Art Scene

Current shows, exhbitions and installations

 "The Big Lebowski Tribute Show" at Wet Paint Gallery: The thing about a cult classic is that you either love it or you hate it. The same can be said for this funky, eclectic group exhibition paying homage to the Coen brothers' film. Devoted Lebowski fans may go gaga for painted bowling pins and graphic depictions of severed pinkie toes, but the meaning will be lost on everyone else. Still, there are some pieces that manage to transcend the "Dude-speak" language barrier. Alexander Scott Hughes' custom-painted retro lamp table would be at home in any swank bachelor pad, and the meticulously crisp lines of spray-paint artist Clay Elliot's character portraits are impressive. Pop-art lovers will appreciate John Koleszar's Donny's Urn, a Warhol-esque series of monochromatic Folgers coffee cans, while those in the know understand the tongue-in-cheek movie reference "buried" inside. Admission is free. Through Aug. 28. 203 E. 7th St., Tempe, 480-967-2002, www.wetpaintaz.com.

"David Pimentel: Legacy of an Artist and Educator" at Mesa Arts Center: The death of an artist usually brings instant notoriety and positive attention. In former ASU professor David Pimentel's case, the accolades are warranted. Look for his renowned series of copper vessels, each unique in form and crafted from a single sheet of copper, and Torchiere Lamp, a functional metal sculpture with thin sheets of glittering mica in lieu of glass. The exhibition also features work from the professor's greatest legacy — the students he inspired, including MFA graduate John Tzelepis, whose magnetic steel tower follows the clean lines and aesthetic ideals of Pimentel's wall art. Admission is $3.50, free on Thursdays and second Sundays. Through Oct. 15. 1 E. Main St., Mesa, 480-644-6500, www.mesaartscenter.com.

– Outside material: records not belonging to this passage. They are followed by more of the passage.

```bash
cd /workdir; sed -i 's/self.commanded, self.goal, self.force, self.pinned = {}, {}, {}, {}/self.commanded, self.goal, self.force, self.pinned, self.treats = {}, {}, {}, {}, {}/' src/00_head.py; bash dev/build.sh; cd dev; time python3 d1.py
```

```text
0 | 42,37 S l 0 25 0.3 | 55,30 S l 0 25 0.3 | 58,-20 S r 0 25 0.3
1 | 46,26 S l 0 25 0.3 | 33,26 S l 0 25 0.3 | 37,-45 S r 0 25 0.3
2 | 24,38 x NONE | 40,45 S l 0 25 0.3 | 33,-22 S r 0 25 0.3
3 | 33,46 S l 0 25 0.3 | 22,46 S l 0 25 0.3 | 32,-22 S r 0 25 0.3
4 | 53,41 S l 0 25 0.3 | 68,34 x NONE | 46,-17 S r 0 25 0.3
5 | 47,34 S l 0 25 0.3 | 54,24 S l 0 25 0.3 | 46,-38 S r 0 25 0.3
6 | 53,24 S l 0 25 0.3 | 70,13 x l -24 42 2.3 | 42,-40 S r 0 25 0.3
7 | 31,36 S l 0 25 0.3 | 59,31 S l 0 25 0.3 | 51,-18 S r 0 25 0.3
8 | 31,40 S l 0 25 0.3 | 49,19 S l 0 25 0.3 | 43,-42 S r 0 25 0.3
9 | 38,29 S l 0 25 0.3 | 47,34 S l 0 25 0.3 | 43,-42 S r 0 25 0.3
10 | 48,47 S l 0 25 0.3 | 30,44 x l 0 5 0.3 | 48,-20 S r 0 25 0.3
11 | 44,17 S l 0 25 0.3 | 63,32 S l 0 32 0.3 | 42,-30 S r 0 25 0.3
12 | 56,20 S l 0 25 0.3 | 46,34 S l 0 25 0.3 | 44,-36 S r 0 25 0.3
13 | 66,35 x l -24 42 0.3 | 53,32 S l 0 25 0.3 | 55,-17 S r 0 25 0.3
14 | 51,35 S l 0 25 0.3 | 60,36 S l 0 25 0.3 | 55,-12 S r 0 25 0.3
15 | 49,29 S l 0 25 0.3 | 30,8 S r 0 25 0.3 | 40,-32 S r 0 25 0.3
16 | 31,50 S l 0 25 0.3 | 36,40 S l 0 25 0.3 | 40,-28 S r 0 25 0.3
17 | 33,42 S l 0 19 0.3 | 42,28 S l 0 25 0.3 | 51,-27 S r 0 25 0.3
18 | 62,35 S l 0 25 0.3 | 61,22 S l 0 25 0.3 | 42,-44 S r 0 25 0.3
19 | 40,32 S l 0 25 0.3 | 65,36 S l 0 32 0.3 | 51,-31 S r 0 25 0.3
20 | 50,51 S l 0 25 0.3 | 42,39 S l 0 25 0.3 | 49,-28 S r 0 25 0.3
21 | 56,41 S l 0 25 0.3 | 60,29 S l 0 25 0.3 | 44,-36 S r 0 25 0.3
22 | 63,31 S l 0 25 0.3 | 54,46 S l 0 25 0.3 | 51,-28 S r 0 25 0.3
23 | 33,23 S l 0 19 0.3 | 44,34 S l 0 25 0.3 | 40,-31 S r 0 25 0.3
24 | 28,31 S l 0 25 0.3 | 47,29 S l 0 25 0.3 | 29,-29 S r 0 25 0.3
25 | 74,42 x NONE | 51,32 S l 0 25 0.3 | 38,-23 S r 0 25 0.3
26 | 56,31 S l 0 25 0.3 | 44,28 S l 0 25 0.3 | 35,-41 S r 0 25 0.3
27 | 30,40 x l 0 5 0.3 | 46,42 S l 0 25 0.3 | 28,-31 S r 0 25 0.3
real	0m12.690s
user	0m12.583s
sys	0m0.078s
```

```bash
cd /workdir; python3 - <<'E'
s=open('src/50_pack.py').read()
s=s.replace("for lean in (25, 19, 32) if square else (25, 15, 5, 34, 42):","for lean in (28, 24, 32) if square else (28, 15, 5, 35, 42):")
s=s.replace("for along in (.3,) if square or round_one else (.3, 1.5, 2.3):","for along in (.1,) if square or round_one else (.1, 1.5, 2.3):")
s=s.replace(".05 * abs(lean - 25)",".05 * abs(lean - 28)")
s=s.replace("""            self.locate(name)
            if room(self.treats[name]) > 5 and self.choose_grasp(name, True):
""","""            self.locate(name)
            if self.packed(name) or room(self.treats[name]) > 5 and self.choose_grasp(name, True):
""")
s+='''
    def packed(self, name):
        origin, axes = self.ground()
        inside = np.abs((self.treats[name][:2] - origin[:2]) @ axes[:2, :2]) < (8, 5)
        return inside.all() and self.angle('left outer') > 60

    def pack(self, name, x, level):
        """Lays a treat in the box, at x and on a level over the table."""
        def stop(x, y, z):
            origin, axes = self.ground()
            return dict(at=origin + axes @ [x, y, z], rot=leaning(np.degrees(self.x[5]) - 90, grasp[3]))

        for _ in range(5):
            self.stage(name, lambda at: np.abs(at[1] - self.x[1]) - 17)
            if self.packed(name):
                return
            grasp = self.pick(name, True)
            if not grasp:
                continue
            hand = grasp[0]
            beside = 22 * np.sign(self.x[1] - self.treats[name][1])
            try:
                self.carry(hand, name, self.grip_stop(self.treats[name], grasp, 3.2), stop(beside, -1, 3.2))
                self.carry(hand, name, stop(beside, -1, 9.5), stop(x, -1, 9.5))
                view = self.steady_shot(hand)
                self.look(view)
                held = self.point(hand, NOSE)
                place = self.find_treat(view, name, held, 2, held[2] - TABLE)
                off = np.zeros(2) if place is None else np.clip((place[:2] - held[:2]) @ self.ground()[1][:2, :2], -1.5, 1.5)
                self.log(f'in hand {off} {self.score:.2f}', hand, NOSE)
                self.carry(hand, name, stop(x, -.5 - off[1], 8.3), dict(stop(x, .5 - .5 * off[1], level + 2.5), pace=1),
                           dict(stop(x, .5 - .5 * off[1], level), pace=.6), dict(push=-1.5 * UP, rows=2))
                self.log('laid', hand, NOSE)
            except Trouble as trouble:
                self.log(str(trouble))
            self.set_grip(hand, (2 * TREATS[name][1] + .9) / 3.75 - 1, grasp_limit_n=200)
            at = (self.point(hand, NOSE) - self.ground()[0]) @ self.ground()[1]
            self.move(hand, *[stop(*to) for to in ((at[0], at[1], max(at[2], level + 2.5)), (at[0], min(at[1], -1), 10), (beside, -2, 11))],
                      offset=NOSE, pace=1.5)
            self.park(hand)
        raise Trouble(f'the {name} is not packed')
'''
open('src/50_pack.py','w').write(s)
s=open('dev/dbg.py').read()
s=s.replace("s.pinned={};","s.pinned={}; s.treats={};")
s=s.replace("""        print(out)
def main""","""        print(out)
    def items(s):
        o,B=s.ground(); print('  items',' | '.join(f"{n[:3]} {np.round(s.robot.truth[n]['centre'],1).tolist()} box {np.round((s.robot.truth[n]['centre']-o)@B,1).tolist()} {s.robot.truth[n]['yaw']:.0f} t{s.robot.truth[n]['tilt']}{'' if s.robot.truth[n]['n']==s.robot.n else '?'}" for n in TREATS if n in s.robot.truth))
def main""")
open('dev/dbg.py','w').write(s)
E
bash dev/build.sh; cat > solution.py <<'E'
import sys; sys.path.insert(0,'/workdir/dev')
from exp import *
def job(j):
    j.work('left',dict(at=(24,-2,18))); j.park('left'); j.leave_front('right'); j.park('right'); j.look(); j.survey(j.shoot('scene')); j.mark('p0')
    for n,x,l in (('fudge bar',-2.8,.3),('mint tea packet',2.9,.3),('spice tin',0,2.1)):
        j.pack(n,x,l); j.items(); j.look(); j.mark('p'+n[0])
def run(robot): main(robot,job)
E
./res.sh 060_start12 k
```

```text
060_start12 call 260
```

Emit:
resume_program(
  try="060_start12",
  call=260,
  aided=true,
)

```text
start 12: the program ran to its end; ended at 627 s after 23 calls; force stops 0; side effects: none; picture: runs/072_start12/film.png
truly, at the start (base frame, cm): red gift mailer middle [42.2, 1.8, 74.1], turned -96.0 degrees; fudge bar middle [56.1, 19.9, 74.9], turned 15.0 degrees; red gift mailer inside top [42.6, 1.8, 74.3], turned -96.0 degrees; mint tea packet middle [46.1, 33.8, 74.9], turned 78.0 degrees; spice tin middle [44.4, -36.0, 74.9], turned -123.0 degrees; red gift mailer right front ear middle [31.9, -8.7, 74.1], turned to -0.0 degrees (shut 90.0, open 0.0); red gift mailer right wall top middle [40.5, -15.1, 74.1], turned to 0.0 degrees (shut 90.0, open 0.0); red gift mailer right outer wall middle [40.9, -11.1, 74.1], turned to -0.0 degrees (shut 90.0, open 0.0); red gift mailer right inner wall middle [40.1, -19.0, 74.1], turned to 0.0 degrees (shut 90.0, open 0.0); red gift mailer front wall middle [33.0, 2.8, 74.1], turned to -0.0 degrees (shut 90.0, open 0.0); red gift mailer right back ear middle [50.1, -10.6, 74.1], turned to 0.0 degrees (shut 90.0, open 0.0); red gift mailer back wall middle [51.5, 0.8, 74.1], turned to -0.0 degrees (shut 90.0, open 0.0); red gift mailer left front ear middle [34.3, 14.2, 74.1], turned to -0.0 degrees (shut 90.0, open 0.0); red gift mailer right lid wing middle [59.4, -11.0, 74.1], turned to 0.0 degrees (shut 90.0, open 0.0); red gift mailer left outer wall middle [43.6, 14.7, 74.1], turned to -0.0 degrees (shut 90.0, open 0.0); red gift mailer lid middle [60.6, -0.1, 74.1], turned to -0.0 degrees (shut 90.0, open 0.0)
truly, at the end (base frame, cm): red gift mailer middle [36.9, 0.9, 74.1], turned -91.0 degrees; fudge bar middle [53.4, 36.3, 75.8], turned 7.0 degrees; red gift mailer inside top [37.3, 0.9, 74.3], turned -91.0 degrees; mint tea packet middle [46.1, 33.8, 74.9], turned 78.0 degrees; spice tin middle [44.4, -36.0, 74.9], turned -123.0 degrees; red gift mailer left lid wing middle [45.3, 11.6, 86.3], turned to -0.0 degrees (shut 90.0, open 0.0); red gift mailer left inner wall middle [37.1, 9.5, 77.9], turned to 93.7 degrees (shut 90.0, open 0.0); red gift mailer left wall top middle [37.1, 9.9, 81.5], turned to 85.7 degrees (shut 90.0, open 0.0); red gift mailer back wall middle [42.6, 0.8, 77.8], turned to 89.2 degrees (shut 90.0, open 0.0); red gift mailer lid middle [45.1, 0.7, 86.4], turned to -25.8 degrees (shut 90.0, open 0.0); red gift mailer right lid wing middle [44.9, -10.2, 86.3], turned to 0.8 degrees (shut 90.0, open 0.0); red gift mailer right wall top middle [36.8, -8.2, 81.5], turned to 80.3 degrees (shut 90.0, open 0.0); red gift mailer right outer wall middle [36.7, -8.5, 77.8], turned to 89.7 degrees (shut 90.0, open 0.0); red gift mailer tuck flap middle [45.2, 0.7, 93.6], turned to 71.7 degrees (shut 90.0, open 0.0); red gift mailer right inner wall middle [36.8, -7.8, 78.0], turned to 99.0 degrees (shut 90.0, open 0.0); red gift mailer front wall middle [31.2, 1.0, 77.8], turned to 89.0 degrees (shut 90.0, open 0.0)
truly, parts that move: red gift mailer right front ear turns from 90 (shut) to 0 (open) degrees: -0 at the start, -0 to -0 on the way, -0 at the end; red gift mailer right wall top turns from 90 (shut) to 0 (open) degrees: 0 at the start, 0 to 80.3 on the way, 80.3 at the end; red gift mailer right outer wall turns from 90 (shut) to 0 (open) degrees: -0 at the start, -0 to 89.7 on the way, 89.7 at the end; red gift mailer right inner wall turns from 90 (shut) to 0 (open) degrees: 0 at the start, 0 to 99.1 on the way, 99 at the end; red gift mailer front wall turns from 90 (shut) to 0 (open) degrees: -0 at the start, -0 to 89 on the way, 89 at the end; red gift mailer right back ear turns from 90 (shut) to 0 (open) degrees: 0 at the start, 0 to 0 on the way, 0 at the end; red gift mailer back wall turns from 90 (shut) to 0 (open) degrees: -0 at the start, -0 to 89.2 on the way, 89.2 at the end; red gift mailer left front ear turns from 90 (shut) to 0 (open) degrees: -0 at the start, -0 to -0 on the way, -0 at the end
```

"Annual Summer Juried Exhibition" at ASU Harry Wood Gallery: This year's crop of MFA hopefuls shows a surprising awareness of domestic issues, including water conservation, racial profiling, and changing family values. Look for tongue-in-cheek political lampoons, like Exhibitions Class Award winner Corie J. Cole's ceramic caricatures of cowboy Bush and his Elmer Fudd sidekick. The well-modeled figures grin over the carcass of a white elephant, gold blood dripping from two bullet holes in its head. In R. Eric McMaster's Lawn Ornament, a molded plastic businessman perches in Astroturf. He wears a tight suit and tie, and flashes the frozen grin of a good corporate drone. These young artists can't predict the future, but they certainly seem to know what awaits them in the real world. Admission is free. Through Sept. 8. ASU Art Building, Forest and Tyler malls, Tempe, 480-965-3468, http://art.asu.edu/gallery/hwood.

"Holy Land: Diaspora and the Desert" at the Heard Museum: Something is definitely missing here. Only one Israeli artist is represented, and the closest thing to Jewish art is a photographic series exploring the Dead Sea. Still, this exhibition is worth checking out, even if just to ponder the meaning of Einar and Jamex de la Torre's Maybe, a Mayan head sputtering abstract poetry attached to a weathered camper, which even the museum's docents can't figure out. The most telling piece is the multimedia installation Treehouse Kit, in which artist Guy Ben-Ner is shown deconstructing and reassembling an abstract wooden tree to form basic necessities — a bed, table, chair and umbrella. It proves that even when there's nothing to work with, we'll find a way to connect the dots. Admission is $10 for adults, $9 for seniors, $5 for students. Through Dec. 31. 2301 N. Central Ave., Phoenix, 602-252-8848, www.heard.org.

"Art in Hand: Judith Leiber Handbags" at Phoenix Art Museum: Can a purse be a work of art? Perhaps, if it was designed by Hungarian-born artist Judith Leiber, whose jeweled evening bags have been carried by every first lady since Nancy Reagan and had a cameo (albeit not a very gracious one) on Sex and the City. Leiber's minaudières (small metal cases) feature bold hues and nontraditional shapes, including fruits, vegetables, and a variety of wildlife from polar bears to Scottie dogs. Don't miss the Bundle of Asparagus, featuring more than 10,000 hand-applied Austrian crystals in varying shades of eggplant, lavender and olive. The subtle color transitions in each stalk and leaf showcase Leiber's talent as museum-worthy. Admission is $9 for adults, $7 for students and seniors, free to all on Thursdays. Through Aug. 27. 1625 N. Central Ave., Phoenix, 602-257-1222, www.phoenixartmuseum.org.